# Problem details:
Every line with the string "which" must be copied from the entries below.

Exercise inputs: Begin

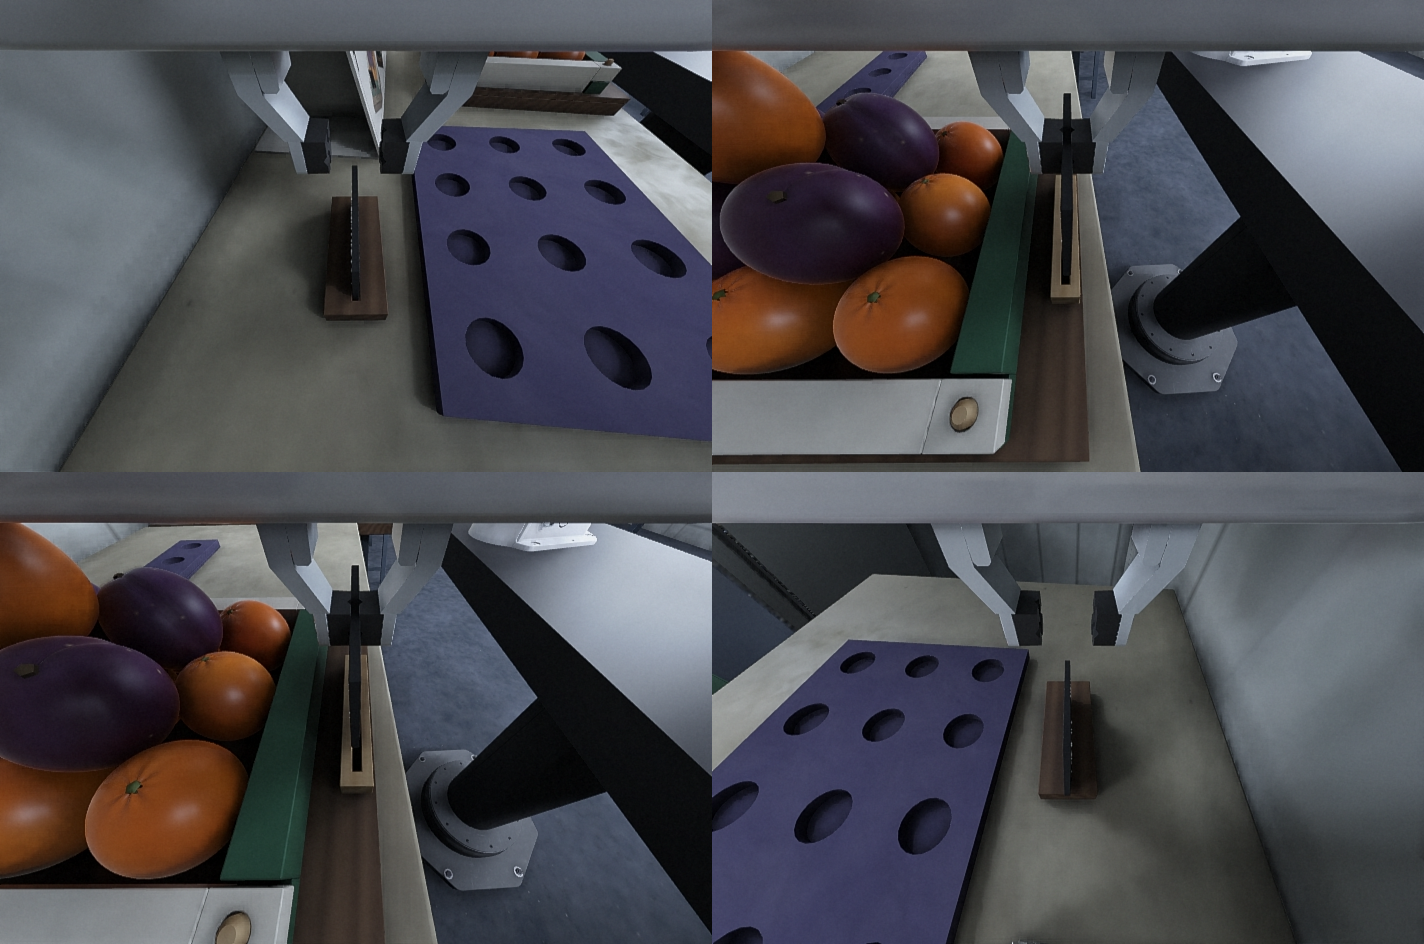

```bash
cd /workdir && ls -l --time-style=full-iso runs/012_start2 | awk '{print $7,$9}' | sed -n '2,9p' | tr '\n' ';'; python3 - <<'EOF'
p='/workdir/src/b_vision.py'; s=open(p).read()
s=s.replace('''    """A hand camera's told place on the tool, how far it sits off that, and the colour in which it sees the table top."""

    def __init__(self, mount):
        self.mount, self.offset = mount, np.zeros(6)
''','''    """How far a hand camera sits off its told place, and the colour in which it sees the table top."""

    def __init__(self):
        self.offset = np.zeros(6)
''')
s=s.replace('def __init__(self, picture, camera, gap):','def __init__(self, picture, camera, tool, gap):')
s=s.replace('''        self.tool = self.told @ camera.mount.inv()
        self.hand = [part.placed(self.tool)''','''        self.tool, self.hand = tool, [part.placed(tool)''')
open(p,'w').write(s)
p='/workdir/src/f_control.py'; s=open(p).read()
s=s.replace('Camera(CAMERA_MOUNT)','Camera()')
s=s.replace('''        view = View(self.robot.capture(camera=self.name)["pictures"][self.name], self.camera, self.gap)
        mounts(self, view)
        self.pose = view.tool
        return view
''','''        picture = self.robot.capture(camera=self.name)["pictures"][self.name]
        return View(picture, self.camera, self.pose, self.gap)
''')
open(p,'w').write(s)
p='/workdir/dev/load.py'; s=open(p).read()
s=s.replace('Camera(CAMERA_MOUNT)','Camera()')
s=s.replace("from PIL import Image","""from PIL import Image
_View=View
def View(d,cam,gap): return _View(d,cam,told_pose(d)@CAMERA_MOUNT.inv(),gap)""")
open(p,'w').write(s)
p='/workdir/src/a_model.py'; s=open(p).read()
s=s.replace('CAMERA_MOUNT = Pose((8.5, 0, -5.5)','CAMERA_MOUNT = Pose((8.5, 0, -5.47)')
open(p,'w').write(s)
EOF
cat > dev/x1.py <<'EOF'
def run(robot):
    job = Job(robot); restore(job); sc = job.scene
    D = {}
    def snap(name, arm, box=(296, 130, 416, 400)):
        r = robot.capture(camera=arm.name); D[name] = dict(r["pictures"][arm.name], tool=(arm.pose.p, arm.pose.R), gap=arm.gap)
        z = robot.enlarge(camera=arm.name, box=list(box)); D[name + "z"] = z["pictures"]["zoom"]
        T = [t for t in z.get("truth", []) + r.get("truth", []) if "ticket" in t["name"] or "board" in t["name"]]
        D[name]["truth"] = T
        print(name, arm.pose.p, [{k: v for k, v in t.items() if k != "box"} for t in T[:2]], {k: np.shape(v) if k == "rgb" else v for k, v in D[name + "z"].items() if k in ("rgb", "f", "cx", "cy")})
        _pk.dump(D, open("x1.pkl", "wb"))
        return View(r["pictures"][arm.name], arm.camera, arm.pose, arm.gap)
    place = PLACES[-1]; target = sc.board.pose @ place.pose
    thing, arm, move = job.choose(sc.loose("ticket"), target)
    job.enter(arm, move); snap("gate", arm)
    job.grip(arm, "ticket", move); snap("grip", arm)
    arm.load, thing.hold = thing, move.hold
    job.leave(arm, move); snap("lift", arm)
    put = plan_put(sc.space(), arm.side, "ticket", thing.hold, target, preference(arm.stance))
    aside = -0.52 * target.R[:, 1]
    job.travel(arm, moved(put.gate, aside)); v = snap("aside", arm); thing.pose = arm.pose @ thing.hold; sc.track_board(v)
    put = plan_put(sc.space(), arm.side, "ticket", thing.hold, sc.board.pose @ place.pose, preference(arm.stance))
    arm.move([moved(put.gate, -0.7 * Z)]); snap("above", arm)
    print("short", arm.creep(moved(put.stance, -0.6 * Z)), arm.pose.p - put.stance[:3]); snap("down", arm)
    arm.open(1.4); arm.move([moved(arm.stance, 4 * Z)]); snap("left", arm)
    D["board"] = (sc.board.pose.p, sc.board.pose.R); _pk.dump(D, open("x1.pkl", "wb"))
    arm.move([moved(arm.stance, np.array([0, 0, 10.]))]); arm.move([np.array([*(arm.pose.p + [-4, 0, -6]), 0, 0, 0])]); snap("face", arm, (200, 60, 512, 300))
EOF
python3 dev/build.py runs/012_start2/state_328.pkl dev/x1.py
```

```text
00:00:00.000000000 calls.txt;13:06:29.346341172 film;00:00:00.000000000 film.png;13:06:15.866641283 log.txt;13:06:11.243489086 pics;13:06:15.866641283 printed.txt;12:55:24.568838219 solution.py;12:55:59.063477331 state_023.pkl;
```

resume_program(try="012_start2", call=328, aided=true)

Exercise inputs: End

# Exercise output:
s=s.replace('''    """A hand camera's told place on the tool, how far it sits off that, and the colour in which it sees the table top."""
''','''    """How far a hand camera sits off its told place, and the colour in which it sees the table top."""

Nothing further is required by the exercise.